As anyone who has been paying attention surely already knows, Mitski’s latest album, Laurel Hell (out today via Dead Oceans) almost didn’t happen. In 2019, the singer announced she was going on an indefinite hiatus, leaving music and public life behind after ascending to a level of fame that indie music fans who had watched her emerge from the DIY punk scene would never have anticipated for her. Since those early days, she had honed a more sophisticated, complex musical palette, and after the breakout success of albums like Bury Me at Makeout Creek and Puberty 2, the more pop-forward Be the Cowboy cemented her mainstream popularity. After years of non-stop touring, late-night TV performances and thousands and thousands of fans with a deep attachment to her — one that, in many cases, verged on a sense of entitlement to her and her personal life — she became disillusioned with it all. She was ready to walk and, as she put it in a tweet announcing her final performance in Central Park, “be a human again.” And then she remembered she had one more record to turn in.

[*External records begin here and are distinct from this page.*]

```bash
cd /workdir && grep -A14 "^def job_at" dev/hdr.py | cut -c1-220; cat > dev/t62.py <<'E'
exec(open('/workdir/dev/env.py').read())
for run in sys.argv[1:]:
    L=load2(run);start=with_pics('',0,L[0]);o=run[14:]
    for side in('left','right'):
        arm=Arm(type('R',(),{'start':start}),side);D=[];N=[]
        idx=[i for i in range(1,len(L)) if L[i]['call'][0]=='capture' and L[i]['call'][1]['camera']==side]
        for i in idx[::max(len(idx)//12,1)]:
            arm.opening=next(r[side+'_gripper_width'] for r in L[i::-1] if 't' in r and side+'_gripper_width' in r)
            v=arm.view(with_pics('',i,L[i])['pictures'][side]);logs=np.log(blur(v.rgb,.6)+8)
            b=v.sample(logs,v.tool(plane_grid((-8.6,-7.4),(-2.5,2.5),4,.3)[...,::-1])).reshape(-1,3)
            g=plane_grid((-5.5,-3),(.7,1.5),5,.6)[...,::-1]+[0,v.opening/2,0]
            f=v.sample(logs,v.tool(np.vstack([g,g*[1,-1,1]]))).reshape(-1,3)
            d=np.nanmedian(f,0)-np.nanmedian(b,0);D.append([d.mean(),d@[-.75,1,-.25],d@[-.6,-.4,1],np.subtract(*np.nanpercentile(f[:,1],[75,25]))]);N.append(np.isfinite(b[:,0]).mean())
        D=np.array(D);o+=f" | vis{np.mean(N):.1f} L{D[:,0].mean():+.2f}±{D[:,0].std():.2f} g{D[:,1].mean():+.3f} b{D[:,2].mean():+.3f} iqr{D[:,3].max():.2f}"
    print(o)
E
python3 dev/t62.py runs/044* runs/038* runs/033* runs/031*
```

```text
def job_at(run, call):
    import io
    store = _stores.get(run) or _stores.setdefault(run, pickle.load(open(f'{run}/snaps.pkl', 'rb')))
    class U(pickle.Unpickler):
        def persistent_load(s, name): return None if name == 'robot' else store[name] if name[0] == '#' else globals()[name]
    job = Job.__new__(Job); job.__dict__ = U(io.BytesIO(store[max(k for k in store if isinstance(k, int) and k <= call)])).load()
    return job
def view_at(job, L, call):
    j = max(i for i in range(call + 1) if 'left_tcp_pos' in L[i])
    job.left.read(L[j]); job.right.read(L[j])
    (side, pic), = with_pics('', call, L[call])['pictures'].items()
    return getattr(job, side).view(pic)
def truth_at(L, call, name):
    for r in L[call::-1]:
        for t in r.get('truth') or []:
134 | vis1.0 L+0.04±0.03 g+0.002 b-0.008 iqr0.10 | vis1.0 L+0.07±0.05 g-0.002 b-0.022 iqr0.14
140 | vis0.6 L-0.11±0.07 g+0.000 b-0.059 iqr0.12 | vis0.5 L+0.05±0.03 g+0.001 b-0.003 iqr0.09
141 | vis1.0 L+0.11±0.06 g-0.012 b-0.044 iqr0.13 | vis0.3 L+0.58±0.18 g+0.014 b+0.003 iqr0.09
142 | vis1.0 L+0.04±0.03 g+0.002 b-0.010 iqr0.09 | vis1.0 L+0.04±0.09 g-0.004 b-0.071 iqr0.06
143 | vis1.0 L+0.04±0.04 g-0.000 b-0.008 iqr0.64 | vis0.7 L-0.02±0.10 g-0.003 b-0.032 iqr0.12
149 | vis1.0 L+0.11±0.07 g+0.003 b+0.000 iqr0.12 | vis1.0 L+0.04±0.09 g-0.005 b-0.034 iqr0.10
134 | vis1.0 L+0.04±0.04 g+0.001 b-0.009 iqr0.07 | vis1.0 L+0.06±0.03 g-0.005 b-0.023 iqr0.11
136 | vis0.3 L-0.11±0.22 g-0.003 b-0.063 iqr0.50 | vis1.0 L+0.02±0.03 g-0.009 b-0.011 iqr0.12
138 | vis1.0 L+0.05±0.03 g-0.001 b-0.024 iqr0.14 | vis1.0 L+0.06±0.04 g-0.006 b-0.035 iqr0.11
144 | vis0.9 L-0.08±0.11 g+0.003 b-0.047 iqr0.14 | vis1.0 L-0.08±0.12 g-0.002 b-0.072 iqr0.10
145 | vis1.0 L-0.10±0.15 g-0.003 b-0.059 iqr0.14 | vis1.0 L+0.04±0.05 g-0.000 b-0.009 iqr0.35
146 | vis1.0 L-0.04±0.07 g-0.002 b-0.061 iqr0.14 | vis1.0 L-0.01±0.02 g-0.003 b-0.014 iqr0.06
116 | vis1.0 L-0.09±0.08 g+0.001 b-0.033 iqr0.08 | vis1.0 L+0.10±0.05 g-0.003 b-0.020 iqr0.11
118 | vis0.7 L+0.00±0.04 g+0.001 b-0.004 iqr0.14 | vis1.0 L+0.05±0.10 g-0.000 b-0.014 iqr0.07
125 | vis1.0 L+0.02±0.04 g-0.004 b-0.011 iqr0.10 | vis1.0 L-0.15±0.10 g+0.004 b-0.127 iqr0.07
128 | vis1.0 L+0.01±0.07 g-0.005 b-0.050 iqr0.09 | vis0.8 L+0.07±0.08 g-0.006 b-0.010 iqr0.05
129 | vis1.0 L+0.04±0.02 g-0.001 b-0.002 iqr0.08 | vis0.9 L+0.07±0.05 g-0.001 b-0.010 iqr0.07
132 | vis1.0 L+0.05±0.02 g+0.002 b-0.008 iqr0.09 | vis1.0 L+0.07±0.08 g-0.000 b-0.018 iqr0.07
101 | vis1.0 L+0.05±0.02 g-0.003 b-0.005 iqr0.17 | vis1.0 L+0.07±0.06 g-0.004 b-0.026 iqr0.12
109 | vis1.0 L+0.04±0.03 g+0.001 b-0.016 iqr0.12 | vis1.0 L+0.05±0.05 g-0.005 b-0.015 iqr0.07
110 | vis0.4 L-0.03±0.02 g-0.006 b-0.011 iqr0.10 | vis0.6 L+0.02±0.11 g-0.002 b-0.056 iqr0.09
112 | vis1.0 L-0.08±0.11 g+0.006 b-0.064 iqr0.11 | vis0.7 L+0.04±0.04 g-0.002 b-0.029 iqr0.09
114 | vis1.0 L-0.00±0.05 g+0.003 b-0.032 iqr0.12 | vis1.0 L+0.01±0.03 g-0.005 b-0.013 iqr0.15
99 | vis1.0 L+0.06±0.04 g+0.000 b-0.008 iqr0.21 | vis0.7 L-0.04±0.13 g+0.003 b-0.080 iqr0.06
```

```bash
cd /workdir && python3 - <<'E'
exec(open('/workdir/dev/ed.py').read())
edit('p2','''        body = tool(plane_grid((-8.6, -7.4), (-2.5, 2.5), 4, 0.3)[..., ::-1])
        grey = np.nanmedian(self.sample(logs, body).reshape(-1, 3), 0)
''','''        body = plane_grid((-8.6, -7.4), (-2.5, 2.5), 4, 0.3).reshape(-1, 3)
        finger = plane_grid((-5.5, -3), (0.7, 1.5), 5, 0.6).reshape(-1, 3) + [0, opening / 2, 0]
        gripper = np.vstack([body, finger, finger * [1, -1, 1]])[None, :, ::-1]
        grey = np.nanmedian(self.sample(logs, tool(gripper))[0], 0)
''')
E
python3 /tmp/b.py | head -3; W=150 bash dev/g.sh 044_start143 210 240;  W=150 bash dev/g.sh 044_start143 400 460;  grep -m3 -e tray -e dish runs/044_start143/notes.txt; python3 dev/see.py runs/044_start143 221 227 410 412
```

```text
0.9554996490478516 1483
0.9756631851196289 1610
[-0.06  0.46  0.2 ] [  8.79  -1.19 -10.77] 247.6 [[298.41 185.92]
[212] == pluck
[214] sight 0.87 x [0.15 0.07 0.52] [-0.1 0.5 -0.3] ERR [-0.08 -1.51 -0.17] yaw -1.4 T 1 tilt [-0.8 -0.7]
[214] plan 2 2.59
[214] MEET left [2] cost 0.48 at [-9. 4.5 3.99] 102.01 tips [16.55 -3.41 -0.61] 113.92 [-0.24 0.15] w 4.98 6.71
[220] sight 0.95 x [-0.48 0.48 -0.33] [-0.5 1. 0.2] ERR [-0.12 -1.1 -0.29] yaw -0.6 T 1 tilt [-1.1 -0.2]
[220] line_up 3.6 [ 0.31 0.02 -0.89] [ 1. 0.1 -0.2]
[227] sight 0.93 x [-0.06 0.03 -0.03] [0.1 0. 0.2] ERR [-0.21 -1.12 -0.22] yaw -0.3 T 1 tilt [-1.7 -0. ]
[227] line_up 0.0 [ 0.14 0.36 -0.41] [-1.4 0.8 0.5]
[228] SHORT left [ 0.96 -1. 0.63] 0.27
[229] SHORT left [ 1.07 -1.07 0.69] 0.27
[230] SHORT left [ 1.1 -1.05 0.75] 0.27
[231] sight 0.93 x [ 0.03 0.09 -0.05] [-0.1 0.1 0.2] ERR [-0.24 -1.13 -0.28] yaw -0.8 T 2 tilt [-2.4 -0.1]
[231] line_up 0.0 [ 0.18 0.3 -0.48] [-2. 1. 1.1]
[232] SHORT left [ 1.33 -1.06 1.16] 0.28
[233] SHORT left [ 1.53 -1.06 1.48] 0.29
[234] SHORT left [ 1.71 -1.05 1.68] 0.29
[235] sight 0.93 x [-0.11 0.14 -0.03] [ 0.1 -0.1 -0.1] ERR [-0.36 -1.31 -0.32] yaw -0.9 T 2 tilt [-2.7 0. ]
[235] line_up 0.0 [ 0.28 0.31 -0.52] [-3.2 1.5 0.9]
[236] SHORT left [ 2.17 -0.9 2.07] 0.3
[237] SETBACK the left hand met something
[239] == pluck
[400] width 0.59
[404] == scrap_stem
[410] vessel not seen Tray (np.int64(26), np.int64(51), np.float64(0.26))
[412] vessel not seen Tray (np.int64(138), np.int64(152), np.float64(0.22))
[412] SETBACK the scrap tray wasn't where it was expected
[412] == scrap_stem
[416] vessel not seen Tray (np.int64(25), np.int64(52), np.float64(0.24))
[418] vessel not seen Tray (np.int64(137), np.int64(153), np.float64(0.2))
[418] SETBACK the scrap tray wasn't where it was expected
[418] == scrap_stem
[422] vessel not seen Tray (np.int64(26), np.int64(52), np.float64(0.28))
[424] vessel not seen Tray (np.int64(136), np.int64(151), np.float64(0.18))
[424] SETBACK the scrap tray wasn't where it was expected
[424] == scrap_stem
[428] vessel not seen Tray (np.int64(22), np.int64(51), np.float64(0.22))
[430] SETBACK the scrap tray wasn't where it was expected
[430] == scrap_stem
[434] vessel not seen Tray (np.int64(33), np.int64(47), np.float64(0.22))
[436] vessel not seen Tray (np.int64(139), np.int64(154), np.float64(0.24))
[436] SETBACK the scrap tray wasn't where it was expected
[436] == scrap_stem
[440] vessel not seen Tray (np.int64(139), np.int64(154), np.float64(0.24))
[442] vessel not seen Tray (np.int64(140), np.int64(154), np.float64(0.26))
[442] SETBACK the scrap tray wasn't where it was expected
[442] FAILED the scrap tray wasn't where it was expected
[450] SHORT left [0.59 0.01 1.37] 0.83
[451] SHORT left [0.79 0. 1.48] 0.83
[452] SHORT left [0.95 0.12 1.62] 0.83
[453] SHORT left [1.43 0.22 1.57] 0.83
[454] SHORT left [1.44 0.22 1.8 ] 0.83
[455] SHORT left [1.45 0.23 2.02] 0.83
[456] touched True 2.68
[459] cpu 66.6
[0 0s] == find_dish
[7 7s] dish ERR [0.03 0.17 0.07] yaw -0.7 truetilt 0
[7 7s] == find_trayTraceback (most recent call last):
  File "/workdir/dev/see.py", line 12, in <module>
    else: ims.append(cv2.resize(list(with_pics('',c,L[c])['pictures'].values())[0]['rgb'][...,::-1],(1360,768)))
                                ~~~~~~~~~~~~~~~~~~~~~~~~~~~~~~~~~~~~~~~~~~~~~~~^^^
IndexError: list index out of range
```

Yes, Laurel Hell‘s origins aren’t some romantic case of inspiration striking and convincing her to return to music, but rather the result of her owing her label one more album. “I contractually had to release it,” she recently told Rolling Stone. “I just didn’t know whether I would ask the label to take it and keep me out of it, or I would actually go out and present it.” She chose the latter, but it’s clear on this record that she’s still got one foot out the door; Laurel Hell sees her wrestling with her decision to return to music (and, by default, all the trappings of fame and the commercial pressures from industry insiders), but it feels tossed-off and cold in parts.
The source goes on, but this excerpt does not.